First, transcendent eloquence is philosophical. By this we mean that it attempts to uncover the assumptions about knowledge, being, and values that lie behind the positions in conflict. As a philosophical discourse, transcendent eloquence is educational, aiming to help those involved to understand the basis of the conflict belief systems on a deep level. […]

The second characteristic is that transcendent eloquence is comparative. It attempts to create categories that can be used to compare otherwise incommensurate systems. It conceives a language with which people can talk with one another about their assumptions and see the relative powers and limits of each side. […] incommensurate and incompatible ways of thinking are not normally comparable because from within either system, there is no conceptual or logical frame sufficient to account for their differences. Therefore, such frames must be created outside the conflicting positions. This does not mean that the disputants themselves cannot do this, only that they have to get out of their own frame of reference to do so. […] It is a creative process of inventing a set of dimensions along which the two systems might be compared. […] Such comparison is always local and specific to the dispute in question because there can be no single, universal scheme that compares all systems. […] Transcendent eloquence, like comparative ethnography, aims to find or create a context within which the two sides can be compared on some dimension. [Ray, this section well captures one of the reasons behind my emphasis on the need to nurture the idiographical approach.] […] The process involves a reconceptualization of the nature of the conflict and makes rational discourse between the parties possible. The transformed conflict forces spokespersons to deal directly with their own assumptions, which may give pause to see the rationality of the other side and even to open disputants to change. In essence, this type of move is a shift from experiencing the conflict from within one's own moral order to viewing it from an outside, more objective position. […]

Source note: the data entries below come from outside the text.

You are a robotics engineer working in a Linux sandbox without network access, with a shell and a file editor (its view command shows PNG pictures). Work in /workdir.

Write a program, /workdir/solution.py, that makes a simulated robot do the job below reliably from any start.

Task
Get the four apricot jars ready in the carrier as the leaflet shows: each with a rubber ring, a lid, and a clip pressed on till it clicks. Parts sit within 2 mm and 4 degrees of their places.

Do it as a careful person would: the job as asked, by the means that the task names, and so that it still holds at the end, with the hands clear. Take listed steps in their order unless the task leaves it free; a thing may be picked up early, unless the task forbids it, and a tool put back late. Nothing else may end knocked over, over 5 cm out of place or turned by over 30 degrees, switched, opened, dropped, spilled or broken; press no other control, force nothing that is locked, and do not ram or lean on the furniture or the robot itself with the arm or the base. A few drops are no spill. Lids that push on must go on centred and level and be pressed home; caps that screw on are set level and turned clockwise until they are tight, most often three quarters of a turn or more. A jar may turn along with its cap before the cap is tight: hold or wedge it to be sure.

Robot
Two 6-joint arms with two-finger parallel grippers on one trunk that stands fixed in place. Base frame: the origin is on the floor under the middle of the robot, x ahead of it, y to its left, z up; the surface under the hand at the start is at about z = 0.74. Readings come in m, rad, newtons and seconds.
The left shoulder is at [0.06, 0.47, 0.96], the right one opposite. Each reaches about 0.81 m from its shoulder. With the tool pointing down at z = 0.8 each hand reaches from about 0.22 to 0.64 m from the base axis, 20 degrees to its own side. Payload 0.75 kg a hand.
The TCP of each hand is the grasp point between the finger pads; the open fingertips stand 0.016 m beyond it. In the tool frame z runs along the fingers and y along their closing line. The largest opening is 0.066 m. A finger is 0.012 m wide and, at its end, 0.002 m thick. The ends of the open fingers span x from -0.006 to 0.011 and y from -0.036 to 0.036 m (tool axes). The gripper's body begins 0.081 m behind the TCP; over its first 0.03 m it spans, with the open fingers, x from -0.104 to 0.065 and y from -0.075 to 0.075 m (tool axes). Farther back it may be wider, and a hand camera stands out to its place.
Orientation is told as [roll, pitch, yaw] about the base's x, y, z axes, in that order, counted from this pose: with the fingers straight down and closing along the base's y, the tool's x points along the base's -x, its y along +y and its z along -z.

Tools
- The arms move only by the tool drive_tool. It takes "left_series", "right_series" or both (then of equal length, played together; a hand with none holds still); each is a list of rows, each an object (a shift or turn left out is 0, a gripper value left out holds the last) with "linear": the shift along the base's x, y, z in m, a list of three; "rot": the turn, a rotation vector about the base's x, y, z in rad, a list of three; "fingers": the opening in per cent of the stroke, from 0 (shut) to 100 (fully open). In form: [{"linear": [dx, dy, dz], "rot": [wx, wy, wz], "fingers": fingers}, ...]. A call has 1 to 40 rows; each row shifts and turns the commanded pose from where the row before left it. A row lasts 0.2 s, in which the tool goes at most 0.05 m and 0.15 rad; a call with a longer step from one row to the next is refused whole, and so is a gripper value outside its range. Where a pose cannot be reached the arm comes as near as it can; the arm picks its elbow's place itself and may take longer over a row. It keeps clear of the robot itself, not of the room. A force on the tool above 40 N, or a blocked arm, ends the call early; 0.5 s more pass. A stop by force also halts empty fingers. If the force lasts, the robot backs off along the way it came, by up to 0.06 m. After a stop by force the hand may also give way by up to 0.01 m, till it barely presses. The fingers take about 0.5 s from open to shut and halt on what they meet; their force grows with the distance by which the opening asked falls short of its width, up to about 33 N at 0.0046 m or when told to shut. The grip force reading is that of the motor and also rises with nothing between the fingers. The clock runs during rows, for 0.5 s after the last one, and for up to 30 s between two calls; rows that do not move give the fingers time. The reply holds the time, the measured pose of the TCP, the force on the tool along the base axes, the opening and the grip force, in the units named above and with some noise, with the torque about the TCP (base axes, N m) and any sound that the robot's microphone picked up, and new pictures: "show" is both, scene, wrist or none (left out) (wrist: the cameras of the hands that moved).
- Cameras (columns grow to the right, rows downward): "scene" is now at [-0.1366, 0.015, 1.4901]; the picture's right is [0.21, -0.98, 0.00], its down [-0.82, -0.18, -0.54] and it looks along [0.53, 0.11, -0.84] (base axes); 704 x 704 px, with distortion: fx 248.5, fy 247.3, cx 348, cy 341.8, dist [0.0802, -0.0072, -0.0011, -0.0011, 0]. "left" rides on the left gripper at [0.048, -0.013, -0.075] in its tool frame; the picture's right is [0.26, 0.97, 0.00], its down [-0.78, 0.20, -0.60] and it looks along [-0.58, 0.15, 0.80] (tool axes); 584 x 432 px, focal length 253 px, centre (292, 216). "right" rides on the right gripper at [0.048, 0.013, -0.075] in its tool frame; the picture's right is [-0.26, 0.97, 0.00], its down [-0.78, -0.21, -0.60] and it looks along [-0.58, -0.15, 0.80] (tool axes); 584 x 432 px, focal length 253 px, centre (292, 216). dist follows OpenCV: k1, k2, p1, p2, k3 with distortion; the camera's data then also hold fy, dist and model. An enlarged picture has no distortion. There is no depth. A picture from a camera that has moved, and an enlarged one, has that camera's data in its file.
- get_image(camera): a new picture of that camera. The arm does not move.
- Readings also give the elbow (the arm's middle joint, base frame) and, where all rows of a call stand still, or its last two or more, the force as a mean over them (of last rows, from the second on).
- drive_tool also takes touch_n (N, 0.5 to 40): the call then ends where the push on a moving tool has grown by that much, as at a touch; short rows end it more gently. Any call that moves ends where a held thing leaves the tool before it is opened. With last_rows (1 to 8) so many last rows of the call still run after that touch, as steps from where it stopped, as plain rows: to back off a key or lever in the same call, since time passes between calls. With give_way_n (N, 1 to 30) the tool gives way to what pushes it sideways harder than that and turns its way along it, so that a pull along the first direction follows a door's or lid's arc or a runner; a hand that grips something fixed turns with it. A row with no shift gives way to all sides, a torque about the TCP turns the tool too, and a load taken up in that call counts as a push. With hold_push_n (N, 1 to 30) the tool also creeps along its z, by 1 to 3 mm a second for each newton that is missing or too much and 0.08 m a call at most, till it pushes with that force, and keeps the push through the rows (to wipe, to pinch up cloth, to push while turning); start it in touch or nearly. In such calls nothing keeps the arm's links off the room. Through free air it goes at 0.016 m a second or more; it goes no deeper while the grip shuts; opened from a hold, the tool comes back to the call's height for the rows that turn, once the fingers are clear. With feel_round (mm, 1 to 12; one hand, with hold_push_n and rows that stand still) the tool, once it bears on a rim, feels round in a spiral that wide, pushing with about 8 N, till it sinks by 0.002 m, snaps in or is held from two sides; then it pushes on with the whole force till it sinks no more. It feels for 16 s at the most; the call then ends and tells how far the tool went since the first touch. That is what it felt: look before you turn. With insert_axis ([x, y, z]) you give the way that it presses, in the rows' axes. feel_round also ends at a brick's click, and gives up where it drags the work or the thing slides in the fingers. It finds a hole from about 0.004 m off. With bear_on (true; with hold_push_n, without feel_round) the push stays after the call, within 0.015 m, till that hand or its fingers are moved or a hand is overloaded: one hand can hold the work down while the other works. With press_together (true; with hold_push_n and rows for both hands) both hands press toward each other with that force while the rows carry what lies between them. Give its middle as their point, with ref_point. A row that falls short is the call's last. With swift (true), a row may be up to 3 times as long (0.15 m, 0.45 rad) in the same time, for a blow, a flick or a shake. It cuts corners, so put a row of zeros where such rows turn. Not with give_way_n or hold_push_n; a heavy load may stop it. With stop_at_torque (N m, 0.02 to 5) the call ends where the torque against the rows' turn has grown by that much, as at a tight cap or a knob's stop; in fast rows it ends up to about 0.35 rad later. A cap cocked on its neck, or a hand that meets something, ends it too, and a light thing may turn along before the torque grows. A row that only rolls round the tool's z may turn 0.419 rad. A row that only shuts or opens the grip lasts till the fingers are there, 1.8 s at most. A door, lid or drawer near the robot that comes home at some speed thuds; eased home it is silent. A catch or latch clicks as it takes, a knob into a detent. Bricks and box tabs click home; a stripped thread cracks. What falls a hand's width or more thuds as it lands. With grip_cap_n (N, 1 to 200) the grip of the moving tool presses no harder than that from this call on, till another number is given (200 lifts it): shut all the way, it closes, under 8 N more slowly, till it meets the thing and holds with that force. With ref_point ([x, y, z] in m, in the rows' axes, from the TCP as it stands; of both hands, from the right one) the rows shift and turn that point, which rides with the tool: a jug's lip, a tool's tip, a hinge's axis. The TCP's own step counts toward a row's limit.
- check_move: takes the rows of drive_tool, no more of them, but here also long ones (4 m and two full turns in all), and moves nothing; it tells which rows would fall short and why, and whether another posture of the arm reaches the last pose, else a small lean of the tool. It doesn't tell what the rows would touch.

The aim would be not to reach agreement, but to understand better the basis for disagreement. In sum, then, productive comparisons cannot be made in intractable conflicts until higher-level categories are created for this purpose, and when that is done, true dialogue on radical issues may occur. This experience can provide concepts that the participants never considered before, ideas that might be used as a common reference point in analyzing the statements and actions of each side.

The third characteristic is that transcendent eloquence is dialogic. It attempts to move the debate from statements designed to convince to statements designed to explore. It transforms a debate in which attributions are hurled back and forth into an interaction in which the relationship itself can be discussed. This approach changes from accusing and belittling and an attitude of exclusiveness to realizing that both sides are limited by the axioms of their respective realities and an attitude of inclusiveness. […] in dialogue, one speaks in order to take a turn to an interpersonal process that affects all participants. […]

[…] trancendent eloquence should make participants aware and respectful of the moral tradition of opponents, even though they may continue to disagree. […]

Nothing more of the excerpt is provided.